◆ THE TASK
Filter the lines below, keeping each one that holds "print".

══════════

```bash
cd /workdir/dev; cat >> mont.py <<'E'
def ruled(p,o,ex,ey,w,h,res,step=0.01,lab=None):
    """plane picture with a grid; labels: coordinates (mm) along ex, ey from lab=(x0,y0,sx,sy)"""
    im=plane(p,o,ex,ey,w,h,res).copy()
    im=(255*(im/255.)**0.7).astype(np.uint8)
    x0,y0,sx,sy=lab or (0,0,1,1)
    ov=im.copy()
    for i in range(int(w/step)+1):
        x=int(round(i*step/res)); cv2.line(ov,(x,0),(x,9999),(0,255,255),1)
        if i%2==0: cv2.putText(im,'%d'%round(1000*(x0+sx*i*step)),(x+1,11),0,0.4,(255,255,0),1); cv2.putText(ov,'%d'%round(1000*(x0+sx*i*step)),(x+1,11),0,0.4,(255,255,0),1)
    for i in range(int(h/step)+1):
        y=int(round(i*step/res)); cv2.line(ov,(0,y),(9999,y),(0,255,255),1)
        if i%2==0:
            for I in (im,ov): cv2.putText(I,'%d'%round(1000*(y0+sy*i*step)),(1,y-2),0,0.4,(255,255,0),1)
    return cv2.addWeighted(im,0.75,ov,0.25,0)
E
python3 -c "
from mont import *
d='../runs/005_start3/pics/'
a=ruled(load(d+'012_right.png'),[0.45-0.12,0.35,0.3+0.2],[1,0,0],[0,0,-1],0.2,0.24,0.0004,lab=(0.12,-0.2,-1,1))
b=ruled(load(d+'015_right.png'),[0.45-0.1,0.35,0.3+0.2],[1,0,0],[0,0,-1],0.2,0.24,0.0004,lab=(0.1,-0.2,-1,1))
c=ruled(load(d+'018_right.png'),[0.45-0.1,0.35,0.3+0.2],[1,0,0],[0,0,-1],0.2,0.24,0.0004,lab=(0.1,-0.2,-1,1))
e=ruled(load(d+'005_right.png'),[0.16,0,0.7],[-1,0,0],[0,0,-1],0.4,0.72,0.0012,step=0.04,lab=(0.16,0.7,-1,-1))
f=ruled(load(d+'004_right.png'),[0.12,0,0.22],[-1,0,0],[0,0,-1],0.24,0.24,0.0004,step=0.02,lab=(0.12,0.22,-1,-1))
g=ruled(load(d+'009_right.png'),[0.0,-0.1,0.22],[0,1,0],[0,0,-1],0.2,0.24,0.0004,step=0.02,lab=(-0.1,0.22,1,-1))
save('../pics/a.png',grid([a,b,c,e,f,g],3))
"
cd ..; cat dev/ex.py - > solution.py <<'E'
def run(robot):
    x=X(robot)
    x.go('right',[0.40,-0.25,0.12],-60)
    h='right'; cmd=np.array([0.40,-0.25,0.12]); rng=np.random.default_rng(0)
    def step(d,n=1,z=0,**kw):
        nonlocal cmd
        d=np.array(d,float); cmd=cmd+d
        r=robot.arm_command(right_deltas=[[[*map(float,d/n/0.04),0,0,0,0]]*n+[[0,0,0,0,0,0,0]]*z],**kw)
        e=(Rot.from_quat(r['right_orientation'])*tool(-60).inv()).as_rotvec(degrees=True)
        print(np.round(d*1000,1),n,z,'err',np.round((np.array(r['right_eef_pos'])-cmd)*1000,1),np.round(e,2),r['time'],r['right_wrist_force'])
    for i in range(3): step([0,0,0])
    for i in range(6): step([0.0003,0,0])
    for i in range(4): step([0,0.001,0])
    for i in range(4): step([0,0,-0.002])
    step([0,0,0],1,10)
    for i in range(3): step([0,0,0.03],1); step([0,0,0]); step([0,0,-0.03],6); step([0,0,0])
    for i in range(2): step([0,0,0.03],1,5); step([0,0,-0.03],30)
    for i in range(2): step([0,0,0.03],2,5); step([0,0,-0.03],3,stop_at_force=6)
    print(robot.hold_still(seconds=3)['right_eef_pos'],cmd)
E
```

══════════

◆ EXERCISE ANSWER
        print(np.round(d*1000,1),n,z,'err',np.round((np.array(r['right_eef_pos'])-cmd)*1000,1),np.round(e,2),r['time'],r['right_wrist_force'])
    print(robot.hold_still(seconds=3)['right_eef_pos'],cmd)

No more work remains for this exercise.